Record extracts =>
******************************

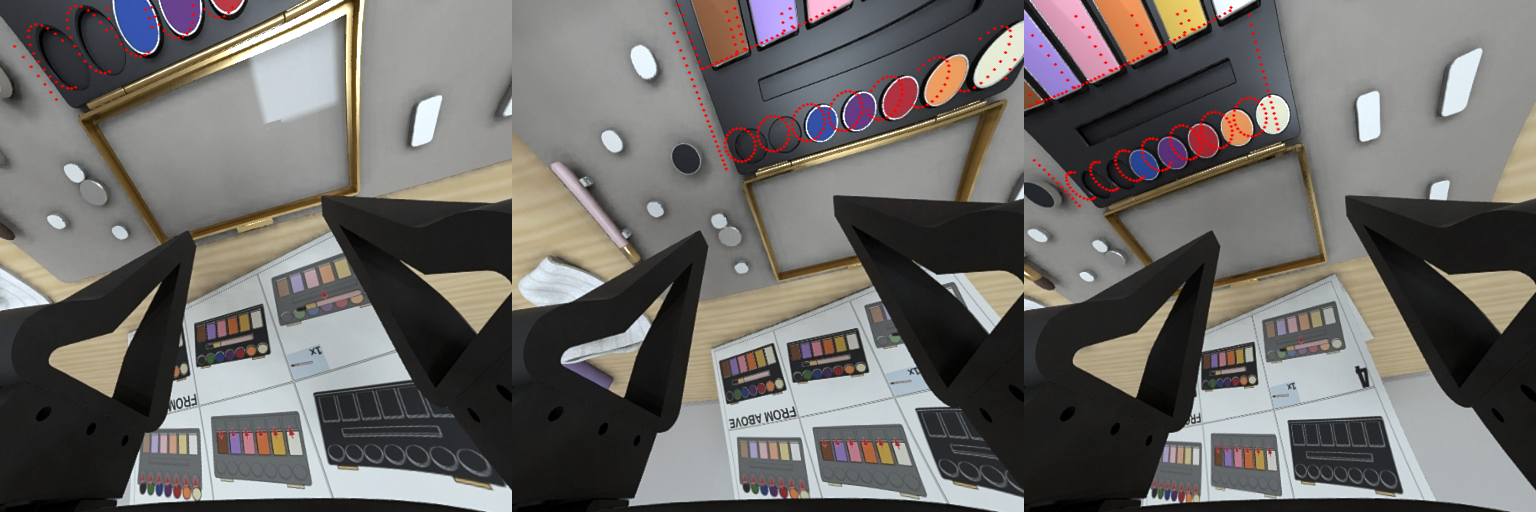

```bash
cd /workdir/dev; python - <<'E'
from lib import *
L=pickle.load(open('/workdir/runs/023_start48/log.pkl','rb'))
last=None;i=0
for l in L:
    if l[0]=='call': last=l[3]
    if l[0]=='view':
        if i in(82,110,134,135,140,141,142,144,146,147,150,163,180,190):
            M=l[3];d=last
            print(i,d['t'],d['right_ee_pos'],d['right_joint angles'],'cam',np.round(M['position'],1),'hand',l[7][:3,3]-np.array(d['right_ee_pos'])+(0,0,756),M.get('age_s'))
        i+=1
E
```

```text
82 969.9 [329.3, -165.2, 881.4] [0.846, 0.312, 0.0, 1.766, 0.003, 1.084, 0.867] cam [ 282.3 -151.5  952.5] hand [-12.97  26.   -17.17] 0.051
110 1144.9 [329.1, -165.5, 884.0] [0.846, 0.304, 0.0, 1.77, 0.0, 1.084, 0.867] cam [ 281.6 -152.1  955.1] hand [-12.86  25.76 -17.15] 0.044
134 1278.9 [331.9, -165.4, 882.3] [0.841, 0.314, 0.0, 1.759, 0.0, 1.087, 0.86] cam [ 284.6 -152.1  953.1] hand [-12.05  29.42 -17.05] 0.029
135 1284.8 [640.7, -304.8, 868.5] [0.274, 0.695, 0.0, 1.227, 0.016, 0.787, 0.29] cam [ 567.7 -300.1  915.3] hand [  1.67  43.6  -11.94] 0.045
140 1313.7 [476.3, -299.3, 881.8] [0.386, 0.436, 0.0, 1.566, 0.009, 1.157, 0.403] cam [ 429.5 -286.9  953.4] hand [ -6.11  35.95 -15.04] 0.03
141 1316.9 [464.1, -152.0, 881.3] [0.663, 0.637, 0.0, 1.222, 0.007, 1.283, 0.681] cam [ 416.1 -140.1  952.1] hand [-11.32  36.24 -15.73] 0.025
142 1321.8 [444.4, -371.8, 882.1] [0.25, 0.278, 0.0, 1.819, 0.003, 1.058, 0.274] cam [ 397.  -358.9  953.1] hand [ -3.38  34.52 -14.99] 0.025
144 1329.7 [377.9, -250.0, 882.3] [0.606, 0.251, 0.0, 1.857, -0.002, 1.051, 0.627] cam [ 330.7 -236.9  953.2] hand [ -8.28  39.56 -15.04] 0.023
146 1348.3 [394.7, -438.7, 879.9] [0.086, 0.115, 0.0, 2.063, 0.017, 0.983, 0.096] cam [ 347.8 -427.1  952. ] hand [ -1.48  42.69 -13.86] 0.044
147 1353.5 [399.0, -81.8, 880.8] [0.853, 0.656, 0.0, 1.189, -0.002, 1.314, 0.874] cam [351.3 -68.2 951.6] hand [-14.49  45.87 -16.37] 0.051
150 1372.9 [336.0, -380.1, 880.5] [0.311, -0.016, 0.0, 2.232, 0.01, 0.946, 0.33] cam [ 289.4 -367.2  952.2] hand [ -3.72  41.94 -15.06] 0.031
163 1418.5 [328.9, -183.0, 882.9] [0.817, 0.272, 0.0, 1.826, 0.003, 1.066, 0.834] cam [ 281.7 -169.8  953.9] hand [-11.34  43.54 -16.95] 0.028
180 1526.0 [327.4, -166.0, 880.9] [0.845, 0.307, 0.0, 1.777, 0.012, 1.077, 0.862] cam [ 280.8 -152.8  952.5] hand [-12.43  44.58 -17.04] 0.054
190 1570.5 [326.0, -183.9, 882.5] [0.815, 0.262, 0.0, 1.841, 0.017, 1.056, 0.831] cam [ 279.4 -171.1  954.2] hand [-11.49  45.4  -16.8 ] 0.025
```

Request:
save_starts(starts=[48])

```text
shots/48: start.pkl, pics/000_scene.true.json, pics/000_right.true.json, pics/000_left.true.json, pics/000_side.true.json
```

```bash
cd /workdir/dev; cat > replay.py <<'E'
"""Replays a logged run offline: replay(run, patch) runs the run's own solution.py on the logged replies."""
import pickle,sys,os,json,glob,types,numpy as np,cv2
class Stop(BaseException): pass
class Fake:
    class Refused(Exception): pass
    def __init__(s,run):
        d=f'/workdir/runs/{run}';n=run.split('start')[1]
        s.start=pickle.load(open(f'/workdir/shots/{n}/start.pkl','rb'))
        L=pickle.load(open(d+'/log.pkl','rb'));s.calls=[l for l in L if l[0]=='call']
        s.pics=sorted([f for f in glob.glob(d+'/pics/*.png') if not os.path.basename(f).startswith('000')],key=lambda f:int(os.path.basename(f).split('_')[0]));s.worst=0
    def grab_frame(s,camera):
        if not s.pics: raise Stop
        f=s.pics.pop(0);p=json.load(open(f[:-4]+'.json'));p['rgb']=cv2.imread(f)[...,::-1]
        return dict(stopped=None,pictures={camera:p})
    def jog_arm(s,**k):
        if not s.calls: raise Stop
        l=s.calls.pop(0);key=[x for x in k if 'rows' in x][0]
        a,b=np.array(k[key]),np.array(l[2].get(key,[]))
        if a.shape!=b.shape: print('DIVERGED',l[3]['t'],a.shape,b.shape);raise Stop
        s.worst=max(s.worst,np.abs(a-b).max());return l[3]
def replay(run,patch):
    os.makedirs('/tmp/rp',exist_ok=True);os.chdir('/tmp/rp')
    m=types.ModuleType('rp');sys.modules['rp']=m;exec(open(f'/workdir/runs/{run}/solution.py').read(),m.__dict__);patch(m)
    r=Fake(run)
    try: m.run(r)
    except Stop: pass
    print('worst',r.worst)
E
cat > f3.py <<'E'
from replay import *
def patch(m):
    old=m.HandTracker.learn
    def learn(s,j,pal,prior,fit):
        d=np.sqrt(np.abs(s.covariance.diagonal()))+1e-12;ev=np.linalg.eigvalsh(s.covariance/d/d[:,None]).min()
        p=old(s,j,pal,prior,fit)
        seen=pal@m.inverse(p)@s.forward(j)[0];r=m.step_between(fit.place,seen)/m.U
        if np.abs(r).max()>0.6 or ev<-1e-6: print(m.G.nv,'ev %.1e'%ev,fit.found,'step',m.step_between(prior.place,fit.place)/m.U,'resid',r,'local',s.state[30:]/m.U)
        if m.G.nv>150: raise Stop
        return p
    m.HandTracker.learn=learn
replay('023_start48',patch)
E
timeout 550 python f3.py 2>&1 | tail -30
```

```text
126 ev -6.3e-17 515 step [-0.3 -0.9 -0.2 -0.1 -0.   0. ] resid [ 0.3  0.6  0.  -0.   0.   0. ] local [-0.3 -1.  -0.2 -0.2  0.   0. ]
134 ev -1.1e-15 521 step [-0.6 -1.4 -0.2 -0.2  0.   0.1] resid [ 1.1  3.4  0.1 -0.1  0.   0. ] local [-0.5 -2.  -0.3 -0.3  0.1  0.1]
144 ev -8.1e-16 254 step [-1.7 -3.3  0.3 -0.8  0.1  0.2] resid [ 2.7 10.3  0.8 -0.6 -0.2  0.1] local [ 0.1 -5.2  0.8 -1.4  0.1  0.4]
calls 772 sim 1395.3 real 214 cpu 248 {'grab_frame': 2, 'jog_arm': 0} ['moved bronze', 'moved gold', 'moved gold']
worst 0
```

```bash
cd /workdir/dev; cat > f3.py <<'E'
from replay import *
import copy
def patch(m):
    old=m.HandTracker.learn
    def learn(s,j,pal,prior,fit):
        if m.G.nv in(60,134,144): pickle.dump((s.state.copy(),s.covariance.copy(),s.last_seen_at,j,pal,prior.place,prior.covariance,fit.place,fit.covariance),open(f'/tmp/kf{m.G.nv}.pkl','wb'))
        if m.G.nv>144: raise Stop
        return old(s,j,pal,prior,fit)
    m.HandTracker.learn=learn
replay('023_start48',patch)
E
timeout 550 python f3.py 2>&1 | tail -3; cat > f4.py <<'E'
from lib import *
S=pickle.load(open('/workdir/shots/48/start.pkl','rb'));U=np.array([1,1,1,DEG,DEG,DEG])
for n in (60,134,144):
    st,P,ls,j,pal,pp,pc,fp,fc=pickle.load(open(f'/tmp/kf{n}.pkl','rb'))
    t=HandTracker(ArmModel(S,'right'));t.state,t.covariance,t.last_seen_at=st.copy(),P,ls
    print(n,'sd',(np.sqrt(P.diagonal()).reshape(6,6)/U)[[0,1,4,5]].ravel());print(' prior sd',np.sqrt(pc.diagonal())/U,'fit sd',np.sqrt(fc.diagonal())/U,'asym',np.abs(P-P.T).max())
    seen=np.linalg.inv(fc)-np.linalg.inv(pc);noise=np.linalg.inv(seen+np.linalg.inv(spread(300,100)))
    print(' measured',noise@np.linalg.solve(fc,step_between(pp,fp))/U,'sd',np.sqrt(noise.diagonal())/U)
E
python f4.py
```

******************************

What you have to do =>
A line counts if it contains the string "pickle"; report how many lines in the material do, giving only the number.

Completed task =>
7